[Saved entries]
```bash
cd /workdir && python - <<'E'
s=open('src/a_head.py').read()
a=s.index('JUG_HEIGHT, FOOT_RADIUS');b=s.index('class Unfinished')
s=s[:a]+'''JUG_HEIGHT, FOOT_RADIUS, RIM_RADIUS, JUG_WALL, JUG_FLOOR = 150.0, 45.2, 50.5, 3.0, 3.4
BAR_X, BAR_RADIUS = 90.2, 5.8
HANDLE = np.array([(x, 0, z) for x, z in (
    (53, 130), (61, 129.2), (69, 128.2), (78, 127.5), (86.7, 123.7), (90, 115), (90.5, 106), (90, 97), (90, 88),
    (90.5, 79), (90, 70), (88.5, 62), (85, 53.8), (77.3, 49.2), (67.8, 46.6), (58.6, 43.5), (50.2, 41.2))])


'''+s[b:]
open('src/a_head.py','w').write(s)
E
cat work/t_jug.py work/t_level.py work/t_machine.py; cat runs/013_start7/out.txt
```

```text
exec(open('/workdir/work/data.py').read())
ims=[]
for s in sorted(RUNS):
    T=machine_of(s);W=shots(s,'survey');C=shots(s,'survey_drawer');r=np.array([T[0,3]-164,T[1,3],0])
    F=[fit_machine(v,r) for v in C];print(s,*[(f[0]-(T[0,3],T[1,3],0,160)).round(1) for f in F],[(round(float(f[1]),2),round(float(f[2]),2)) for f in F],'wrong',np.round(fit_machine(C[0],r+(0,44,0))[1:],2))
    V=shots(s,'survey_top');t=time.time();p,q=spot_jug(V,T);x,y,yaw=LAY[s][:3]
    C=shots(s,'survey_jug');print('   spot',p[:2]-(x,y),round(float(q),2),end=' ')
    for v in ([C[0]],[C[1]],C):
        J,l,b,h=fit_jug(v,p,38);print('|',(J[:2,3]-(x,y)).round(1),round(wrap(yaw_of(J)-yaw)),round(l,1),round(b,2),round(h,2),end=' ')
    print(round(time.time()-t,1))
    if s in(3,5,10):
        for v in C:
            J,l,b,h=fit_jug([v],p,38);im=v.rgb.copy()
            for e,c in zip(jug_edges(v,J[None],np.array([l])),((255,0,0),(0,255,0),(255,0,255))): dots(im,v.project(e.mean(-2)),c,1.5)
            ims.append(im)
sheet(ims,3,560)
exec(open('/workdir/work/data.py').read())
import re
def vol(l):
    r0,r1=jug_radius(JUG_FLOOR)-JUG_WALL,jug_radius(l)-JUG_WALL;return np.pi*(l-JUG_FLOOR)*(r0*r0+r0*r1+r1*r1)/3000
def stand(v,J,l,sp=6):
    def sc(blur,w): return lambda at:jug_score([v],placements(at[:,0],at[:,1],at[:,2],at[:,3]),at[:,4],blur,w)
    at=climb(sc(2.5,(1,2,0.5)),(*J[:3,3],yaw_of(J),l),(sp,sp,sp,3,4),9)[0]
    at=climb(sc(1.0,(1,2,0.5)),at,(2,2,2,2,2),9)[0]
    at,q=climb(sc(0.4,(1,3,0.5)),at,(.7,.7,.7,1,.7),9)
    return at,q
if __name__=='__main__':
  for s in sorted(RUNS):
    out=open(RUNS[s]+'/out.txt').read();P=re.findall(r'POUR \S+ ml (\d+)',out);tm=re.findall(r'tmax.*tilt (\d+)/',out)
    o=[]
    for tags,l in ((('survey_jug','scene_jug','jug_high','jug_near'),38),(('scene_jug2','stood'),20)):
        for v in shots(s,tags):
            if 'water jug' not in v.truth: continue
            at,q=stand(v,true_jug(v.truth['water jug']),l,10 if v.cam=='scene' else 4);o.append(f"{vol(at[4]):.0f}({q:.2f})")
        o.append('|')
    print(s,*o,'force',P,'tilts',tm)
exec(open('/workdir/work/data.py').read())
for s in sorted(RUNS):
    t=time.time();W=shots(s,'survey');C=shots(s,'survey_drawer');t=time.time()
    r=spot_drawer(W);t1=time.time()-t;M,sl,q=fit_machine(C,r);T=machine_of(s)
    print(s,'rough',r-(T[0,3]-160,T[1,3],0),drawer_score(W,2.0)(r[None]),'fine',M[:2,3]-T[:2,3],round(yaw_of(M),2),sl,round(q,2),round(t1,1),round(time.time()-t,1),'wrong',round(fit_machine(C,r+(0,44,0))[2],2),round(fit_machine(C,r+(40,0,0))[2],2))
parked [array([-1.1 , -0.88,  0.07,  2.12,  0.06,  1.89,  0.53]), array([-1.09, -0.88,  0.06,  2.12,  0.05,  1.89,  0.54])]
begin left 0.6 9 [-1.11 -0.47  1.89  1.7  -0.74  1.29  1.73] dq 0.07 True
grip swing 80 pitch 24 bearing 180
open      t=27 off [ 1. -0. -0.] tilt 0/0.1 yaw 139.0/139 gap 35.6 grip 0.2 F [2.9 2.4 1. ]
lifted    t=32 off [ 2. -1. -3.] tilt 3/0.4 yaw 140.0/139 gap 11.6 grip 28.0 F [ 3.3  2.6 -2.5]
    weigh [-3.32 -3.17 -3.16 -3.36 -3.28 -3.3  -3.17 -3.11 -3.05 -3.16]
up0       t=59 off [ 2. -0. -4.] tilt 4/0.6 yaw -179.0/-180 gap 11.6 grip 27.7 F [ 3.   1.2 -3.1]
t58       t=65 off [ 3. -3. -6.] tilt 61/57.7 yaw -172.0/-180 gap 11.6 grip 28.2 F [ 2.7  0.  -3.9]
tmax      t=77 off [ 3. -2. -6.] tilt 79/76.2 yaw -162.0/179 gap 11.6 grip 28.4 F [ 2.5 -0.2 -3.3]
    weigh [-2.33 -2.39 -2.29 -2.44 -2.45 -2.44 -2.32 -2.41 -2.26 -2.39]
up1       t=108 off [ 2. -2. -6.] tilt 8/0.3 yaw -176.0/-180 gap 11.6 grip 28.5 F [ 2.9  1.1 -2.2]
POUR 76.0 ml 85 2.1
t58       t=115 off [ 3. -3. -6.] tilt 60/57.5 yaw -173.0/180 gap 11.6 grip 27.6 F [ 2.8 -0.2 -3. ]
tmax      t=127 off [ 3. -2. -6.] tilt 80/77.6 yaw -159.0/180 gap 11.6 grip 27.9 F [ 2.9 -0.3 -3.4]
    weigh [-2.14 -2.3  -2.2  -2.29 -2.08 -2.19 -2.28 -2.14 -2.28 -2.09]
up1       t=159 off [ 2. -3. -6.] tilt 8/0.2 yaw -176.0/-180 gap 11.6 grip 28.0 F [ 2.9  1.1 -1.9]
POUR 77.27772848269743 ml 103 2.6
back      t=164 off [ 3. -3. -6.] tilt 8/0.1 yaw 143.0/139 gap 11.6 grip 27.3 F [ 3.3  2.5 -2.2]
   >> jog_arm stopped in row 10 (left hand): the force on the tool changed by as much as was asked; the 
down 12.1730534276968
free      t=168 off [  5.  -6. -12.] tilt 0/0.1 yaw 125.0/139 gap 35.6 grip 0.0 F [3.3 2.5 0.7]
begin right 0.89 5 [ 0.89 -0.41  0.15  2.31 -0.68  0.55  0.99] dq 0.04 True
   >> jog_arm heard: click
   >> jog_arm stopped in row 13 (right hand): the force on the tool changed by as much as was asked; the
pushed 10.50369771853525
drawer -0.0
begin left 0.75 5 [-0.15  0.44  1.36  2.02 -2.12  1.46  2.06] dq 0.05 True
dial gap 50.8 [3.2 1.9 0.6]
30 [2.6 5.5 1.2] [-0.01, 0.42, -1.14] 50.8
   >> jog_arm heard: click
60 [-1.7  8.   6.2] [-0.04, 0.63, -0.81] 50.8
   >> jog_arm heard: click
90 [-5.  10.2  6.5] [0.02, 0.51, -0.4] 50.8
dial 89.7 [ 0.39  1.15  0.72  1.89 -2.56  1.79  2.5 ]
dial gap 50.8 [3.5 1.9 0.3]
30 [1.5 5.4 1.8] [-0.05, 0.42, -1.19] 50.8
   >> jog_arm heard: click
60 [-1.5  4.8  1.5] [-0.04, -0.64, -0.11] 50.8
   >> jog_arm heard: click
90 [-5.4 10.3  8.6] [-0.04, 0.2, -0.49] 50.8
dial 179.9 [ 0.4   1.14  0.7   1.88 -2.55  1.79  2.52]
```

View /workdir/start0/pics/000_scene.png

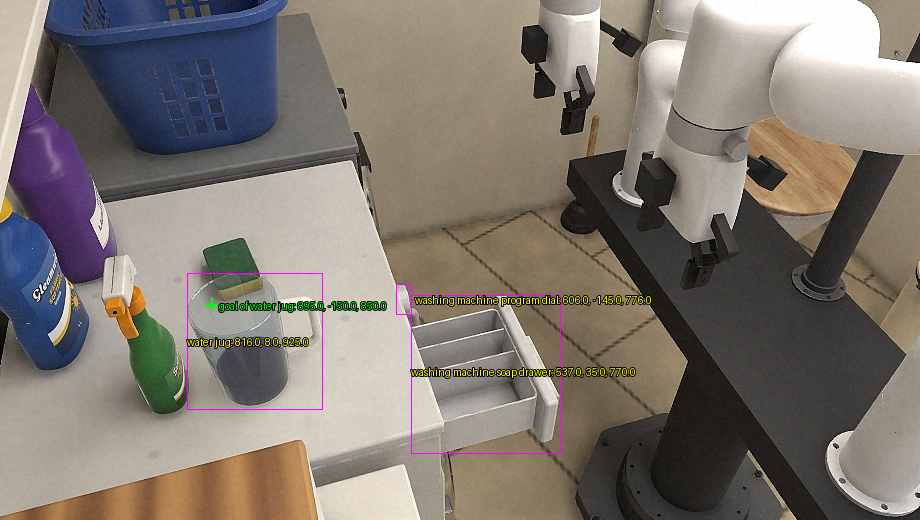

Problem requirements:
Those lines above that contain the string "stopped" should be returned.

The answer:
   >> jog_arm stopped in row 10 (left hand): the force on the tool changed by as much as was asked; the 
   >> jog_arm stopped in row 13 (right hand): the force on the tool changed by as much as was asked; the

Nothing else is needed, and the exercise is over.